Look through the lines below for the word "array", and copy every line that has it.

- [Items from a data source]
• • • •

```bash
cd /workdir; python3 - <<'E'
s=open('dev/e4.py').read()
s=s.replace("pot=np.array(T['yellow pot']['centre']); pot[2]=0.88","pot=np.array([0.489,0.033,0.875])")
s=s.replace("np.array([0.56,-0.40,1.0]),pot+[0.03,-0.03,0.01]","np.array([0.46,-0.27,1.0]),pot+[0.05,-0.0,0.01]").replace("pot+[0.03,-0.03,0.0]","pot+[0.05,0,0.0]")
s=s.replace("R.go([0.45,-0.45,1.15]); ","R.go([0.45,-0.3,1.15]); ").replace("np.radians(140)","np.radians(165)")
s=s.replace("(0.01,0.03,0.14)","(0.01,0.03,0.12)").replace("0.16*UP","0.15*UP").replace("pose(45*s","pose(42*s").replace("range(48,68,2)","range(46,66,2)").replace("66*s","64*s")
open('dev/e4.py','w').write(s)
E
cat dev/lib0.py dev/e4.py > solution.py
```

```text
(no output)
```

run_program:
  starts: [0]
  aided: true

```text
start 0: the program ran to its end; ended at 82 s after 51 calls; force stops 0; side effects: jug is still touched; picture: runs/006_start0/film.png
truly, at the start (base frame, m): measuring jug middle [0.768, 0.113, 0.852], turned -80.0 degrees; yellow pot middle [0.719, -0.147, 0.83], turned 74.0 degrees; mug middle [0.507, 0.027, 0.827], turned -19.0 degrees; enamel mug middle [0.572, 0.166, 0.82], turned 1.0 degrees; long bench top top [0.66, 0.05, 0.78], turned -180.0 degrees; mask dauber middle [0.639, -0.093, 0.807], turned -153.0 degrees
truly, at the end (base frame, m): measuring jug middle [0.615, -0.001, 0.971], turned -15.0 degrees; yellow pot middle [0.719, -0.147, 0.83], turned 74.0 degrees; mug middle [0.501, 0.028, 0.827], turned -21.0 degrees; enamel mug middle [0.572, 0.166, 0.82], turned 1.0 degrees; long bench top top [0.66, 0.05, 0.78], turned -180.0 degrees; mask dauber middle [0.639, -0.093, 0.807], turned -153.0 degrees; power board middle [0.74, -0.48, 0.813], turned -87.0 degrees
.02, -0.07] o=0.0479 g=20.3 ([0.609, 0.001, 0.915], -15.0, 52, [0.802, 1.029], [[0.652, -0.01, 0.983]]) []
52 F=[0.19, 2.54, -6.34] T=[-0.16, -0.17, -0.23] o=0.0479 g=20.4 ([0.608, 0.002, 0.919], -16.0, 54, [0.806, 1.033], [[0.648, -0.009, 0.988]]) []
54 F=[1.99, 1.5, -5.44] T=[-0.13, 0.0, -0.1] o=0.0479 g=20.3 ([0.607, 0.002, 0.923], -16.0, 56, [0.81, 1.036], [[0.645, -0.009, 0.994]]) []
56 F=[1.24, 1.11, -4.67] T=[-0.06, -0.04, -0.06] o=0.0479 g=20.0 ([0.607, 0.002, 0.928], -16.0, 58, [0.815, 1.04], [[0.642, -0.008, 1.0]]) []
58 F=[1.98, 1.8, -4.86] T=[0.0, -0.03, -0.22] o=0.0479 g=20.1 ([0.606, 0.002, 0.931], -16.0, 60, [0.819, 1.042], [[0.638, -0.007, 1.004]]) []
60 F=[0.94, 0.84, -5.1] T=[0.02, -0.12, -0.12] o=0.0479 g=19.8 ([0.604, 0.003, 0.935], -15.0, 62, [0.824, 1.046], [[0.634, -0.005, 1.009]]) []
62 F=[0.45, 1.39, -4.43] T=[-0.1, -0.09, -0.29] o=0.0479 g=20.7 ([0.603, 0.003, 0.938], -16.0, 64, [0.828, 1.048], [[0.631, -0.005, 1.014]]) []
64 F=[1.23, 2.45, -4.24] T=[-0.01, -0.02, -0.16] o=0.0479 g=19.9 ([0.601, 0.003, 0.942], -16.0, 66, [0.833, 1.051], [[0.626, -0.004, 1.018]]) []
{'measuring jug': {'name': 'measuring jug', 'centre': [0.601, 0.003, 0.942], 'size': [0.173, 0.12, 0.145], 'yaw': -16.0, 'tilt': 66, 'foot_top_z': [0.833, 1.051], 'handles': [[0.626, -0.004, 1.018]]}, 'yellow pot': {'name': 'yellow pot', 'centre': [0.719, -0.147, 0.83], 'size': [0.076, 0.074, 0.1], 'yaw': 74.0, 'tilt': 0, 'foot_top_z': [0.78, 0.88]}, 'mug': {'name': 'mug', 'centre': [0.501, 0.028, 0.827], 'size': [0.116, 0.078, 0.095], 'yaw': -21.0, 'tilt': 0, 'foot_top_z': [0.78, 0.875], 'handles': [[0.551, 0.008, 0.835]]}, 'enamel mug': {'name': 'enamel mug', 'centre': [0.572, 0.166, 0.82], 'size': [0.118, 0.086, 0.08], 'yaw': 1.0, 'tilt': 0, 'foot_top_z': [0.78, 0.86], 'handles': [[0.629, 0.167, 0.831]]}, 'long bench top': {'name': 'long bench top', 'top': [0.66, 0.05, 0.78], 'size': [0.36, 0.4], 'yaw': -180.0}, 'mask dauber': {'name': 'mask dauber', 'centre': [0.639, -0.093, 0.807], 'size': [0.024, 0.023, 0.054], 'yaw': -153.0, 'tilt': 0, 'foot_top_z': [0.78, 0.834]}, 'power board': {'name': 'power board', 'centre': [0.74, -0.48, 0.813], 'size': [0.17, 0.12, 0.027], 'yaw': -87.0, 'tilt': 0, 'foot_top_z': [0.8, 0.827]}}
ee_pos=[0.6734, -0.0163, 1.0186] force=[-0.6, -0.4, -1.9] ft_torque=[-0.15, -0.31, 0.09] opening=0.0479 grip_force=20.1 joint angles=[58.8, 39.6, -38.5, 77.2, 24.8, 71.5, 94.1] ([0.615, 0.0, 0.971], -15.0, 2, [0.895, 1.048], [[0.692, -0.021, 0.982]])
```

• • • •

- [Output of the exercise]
s=s.replace("pot=np.array(T['yellow pot']['centre']); pot[2]=0.88","pot=np.array([0.489,0.033,0.875])")
s=s.replace("np.array([0.56,-0.40,1.0]),pot+[0.03,-0.03,0.01]","np.array([0.46,-0.27,1.0]),pot+[0.05,-0.0,0.01]").replace("pot+[0.03,-0.03,0.0]","pot+[0.05,0,0.0]")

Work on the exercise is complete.